= Cyclic subspace =

In mathematics, in linear algebra and functional analysis, a cyclic subspace is a certain special subspace of a vector space associated with a vector in the vector space and a linear transformation of the vector space. The cyclic subspace associated with a vector v in a vector space V and a linear transformation T of V is called the T-cyclic subspace generated by v. The concept of a cyclic subspace is a basic component in the formulation of the cyclic decomposition theorem in linear algebra.

==Definition==
Let $T:V\rightarrow V$ be a linear transformation of a vector space $V$ and let $v$ be a vector in $V$. The $T$-cyclic subspace of $V$ generated by $v$, denoted $Z(v;T)$, is the subspace of $V$ generated by the set of vectors $\{ v, T(v), T^2(v), \ldots, T^r(v), \ldots\}$. In the case when $V$ is a topological vector space, $v$ is called a cyclic vector for $T$ if $Z(v;T)$ is dense in $V$. For the particular case of finite-dimensional spaces, this is equivalent to saying that $Z(v;T)$ is the whole space $V$.

There is another equivalent definition of cyclic spaces. Let $T:V\rightarrow V$ be a linear transformation of a topological vector space over a field $F$ and $v$ be a vector in $V$. The set of all vectors of the form $g(T)v$, where $g(x)$ is a polynomial in the ring $F[x]$ of all polynomials in $x$ over $F$, is the $T$-cyclic subspace generated by $v$.

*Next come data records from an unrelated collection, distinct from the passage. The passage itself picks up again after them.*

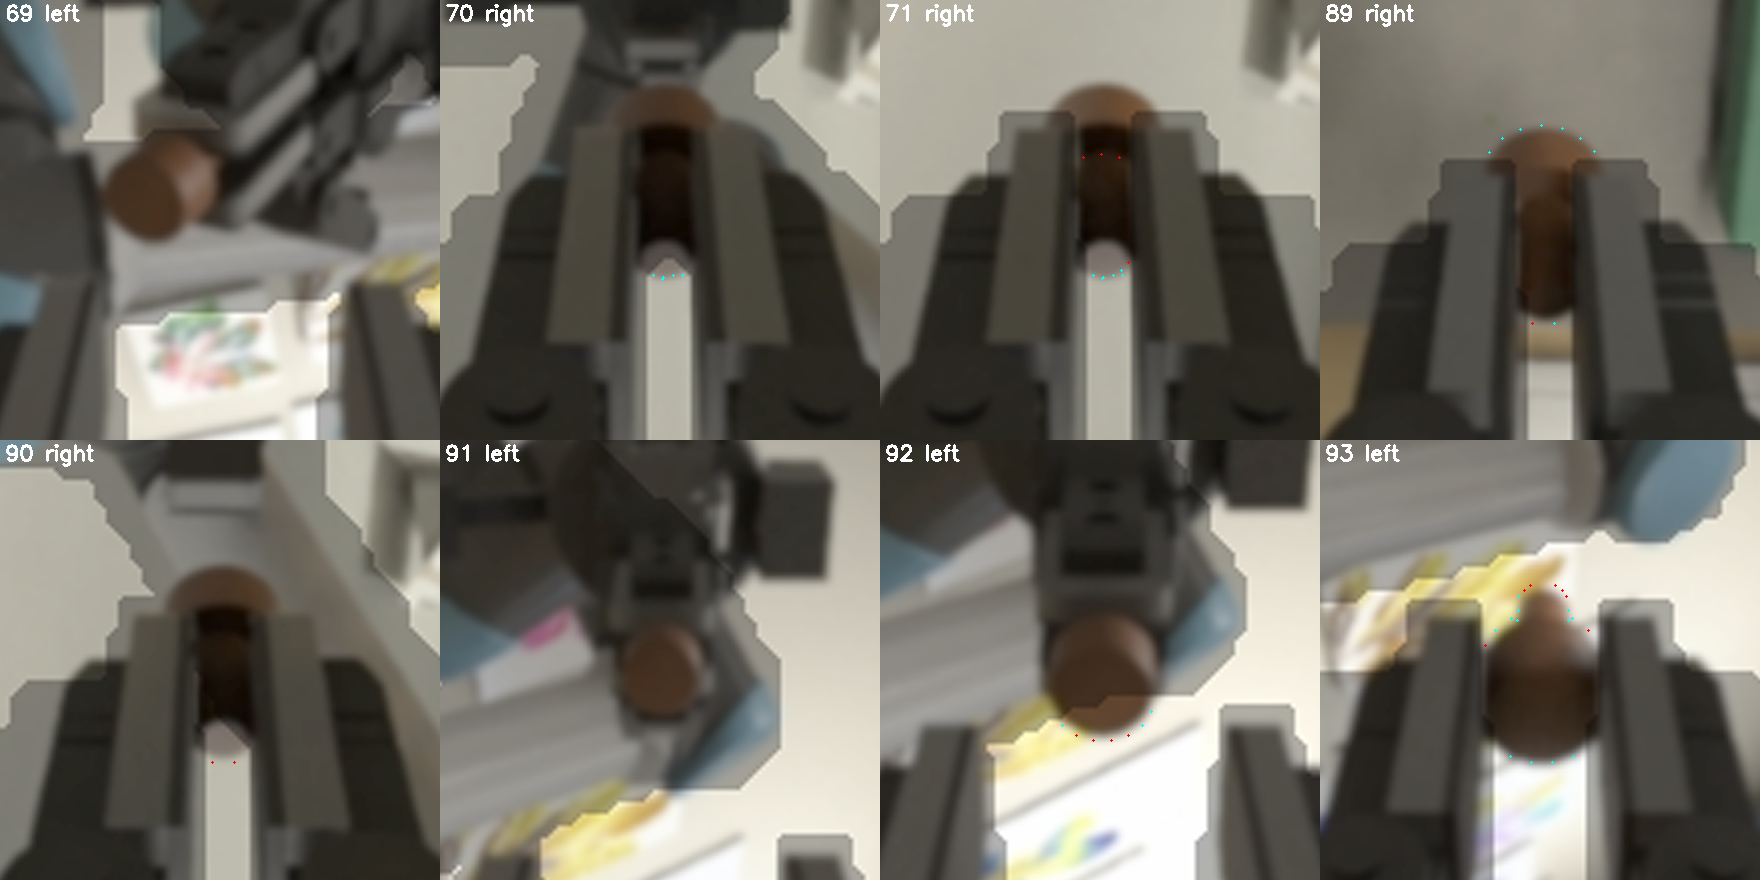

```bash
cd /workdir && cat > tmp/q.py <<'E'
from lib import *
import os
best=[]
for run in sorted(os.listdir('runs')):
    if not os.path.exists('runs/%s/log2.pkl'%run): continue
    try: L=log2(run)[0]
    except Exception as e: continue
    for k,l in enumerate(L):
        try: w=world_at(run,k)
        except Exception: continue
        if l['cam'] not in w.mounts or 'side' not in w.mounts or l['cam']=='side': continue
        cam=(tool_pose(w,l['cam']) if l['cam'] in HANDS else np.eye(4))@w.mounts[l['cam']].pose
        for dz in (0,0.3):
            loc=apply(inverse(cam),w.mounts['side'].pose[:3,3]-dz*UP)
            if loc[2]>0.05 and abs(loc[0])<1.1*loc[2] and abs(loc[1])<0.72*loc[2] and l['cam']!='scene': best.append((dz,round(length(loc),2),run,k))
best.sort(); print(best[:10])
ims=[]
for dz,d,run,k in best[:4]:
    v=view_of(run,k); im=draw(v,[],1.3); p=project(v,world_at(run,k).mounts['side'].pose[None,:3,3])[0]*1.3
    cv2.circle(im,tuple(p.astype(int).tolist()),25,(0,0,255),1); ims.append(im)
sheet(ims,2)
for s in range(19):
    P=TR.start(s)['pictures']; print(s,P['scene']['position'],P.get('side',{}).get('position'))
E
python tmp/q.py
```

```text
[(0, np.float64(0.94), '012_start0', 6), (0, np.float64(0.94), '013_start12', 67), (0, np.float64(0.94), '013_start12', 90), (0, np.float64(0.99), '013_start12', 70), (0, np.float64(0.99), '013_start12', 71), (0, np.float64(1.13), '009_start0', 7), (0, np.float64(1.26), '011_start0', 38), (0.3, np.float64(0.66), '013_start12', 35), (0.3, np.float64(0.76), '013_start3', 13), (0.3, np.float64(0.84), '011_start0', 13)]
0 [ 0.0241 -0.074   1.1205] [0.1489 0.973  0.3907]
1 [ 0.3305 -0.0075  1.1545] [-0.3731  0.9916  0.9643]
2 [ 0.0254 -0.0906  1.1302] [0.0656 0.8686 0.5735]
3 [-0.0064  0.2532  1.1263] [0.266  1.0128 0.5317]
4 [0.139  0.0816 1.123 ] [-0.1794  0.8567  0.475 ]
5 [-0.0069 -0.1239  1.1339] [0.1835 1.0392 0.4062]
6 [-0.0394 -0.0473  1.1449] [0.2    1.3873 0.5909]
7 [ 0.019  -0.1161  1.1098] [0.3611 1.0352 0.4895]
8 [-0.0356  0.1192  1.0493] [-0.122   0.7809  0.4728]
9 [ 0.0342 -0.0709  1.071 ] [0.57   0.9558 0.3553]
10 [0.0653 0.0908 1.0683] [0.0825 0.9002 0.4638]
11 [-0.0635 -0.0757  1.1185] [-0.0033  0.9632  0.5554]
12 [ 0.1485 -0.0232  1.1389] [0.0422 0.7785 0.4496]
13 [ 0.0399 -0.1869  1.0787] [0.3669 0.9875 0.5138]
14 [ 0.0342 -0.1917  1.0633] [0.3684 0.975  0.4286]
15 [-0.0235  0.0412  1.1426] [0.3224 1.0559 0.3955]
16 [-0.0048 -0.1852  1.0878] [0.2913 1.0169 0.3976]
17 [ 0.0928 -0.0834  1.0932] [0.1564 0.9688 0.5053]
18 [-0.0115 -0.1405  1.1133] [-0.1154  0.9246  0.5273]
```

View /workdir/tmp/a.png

The subspace $Z(v;T)$ is an invariant subspace for $T$, in the sense that $T Z(v;T) \subset Z(v;T)$.

===Examples===

1. For any vector space $V$ and any linear operator $T$ on $V$, the $T$-cyclic subspace generated by the zero vector is the zero-subspace of $V$.
2. If $I$ is the identity operator then every $I$-cyclic subspace is one-dimensional.
3. $Z(v;T)$ is one-dimensional if and only if $v$ is a characteristic vector (eigenvector) of $T$.
4. Let $V$ be the two-dimensional vector space and let $T$ be the linear operator on $V$ represented by the matrix $$\begin{bmatrix} 0&1\\ 0&0\end{bmatrix}$$ relative to the standard ordered basis of $V$. Let $$v=\begin{bmatrix} 0 \\ 1 \end{bmatrix}$$. Then $$Tv = \begin{bmatrix} 1 \\ 0 \end{bmatrix}, \quad T^2v=0, \ldots, T^rv=0, \ldots$$. Therefore $$\{ v, T(v), T^2(v), \ldots, T^r(v), \ldots\} = \left\{ \begin{bmatrix} 0 \\ 1 \end{bmatrix}, \begin{bmatrix} 1 \\ 0 \end{bmatrix} \right\}$$ and so $Z(v;T)=V$. Thus $v$ is a cyclic vector for $T$.

==Companion matrix==

Let $T:V\rightarrow V$ be a linear transformation of a $n$-dimensional vector space $V$ over a field $F$ and $v$ be a cyclic vector for $T$. Then the vectors

$B=\{v_1=v, v_2=Tv, v_3=T^2v, \ldots v_n = T^{n-1}v\}$

form an ordered basis for $V$. Let the characteristic polynomial for $T$ be

$p(x)=c_0+c_1x+c_2x^2+\cdots + c_{n-1}x^{n-1}+x^n$.

Then

$$\begin{align}
Tv_1 & = v_2\\
Tv_2 & = v_3\\
Tv_3 & = v_4\\
\vdots & \\
Tv_{n-1} & = v_n\\
Tv_n &= -c_0v_1 -c_1v_2 - \cdots c_{n-1}v_n
\end{align}$$

Therefore, relative to the ordered basis $B$, the operator $T$ is represented by the matrix

$$\begin{bmatrix}
0 & 0 & 0 & \cdots & 0 & -c_0 \\
1 & 0 & 0 & \ldots & 0 & -c_1 \\
0 & 1 & 0 & \ldots & 0 & -c_2 \\
\vdots & & & & & \\
0 & 0 & 0 & \ldots & 1 & -c_{n-1}
\end{bmatrix}$$

This matrix is called the companion matrix of the polynomial $p(x)$.